YOLOBirDrone: Dataset for Bird vs Drone Detection and Classification and a YOLO based enhanced learning architecture
Dapinder Kaur, Neeraj Battish, Arnav Bhavsar, Shashi Poddar
TL;DR
The paper tackles the problem of distinguishing drones from birds in aerial imagery, a challenging task for real-time vision systems due to small object size and appearance similarities. It presents YOLOBirDrone, a YOLOv9-based detector enhanced with AELAN (deformable backbone), MPDA, and RMPDA (multi-scale dual attention) and introduces the BirDrone dataset for robust evaluation. Ablation studies show incremental gains from each module, with the full M6 configuration delivering high precision, strong mAP across IoU thresholds, and a favorable inference time, outperforming state-of-the-art YOLO variants and RT-DETRv2. The work contributes a scalable architecture and a large, challenging dataset to advance safe, real-time drone detection and bird-drone discrimination in practical surveillance scenarios.
Abstract
The use of aerial drones for commercial and defense applications has benefited in many ways and is therefore utilized in several different application domains. However, they are also increasingly used for targeted attacks, posing a significant safety challenge and necessitating the development of drone detection systems. Vision-based drone detection systems currently have an accuracy limitation and struggle to distinguish between drones and birds, particularly when the birds are small in size. This research work proposes a novel YOLOBirDrone architecture that improves the detection and classification accuracy of birds and drones.

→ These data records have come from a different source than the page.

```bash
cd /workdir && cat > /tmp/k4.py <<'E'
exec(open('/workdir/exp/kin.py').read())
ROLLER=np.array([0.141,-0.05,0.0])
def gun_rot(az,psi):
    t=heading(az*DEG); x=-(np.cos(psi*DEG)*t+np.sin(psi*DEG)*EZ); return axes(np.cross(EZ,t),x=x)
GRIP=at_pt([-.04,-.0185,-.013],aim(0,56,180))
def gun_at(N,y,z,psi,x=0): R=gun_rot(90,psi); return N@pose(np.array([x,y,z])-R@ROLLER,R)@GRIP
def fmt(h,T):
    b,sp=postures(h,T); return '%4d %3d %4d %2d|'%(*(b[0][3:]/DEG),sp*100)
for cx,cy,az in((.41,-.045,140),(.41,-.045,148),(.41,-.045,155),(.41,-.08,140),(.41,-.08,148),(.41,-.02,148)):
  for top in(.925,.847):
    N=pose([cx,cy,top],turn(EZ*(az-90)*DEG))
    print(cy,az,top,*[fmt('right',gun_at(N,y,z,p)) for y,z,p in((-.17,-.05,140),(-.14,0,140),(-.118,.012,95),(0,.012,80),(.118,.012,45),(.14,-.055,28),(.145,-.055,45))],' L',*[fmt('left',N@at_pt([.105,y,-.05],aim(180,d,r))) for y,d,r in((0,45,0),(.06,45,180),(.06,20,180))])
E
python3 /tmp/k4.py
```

YOLOBirDrone has different components, including an adaptive and extended layer aggregation (AELAN), a multi-scale progressive dual attention module (MPDA), and a reverse MPDA (RMPDA) to preserve shape information and enrich features with local and global spatial and channel information. A large-scale dataset, BirDrone, is also introduced in this article, which includes small and challenging objects for robust aerial object identification. Experimental results demonstrate an improvement in performance metrics through the proposed YOLOBirDrone architecture compared to other state-of-the-art algorithms, with detection accuracy reaching approximately 85% across various scenarios.